By Sophie Edwards 19 December 2016

United Nations Secretary-General Ban Ki-moon delivers a lecture at an event entitled “A Conversation with Ban Ki-moon,” hosted by the Council on Foreign Relations and the Appeal of Conscience Foundation. Photo by: Eskinder Debebe / U.N.

Any nations withdrawing from the Paris agreement on climate change will “condemn future generations to untold suffering," according to outgoing United Nations Secretary-General Ban Ki-moon.

Ban, who will step down as head of the U.N. after 10 years at the end of this month, described climate change as the single most pressing danger facing the world and called last year’s Paris agreement his “greatest achievement” in office. The agreement, which was reached in December 2015 in Paris, outlines an action plan to limit global warming to well below 2 degrees Celsius compared with pre-industrial times.

Speaking at the Council on Foreign Relations in Washington, D.C., Ban warned that backing out of the agreement now would have devastating consequences and said the international community is at a “critical juncture” when it comes to averting the threat of climate change.

“This is a rare and precious achievement we should guard and nurture; to jettison or damage it is to condemn future generations to untold suffering,” Ban said.

He praised country governments for supporting the agreement and said: “Governments understand that it is in their own national interest to act on climate change.”
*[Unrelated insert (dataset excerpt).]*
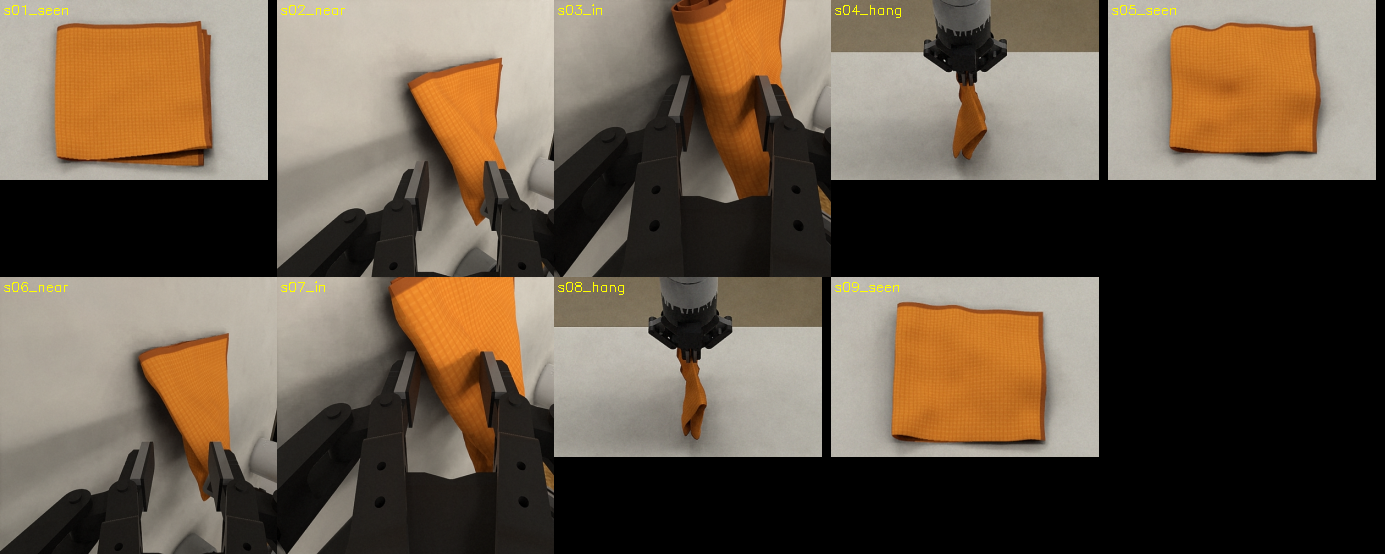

Ban’s comments come amid fears that the incoming administration of President-elect Donald Trump will withdraw the U.S. from the climate change agreement. Furthermore, some experts fear Trump’s cabinet nominees signal a rise in influence from the fossil fuel industry. The U.S. is the second largest global emitter of carbon dioxide.

In a speech on energy in May this year, Trump said: “We’re going to cancel the Paris climate agreement and stop all payment of U.S. tax dollars to U.N. global warming programs.” In 2012, he tweeted that climate change was a concept “created by and for the Chinese in order to make U.S. manufacturing noncompetitive.”

However, the president-elect later backtracked and recently told the New York Times he has “an open mind” about the Paris climate agreement.

The Paris global agreement was officially signed by a “record number” of 175 countries, including the U.S., in just one day, and entered into force legally just seven months later — a record-breaking ratification process which demonstrates the commitment of national governments to the agreement, Ban said.

Experts say it would take four years for a Trump administration to withdraw the U.S. from the Paris treaty.  The new administration could, however, fail to take action to meet the country’s commitments under the agreement and refuse to support financing, emissions reductions, and policy commitments necessary to achieve the agreement’s goals.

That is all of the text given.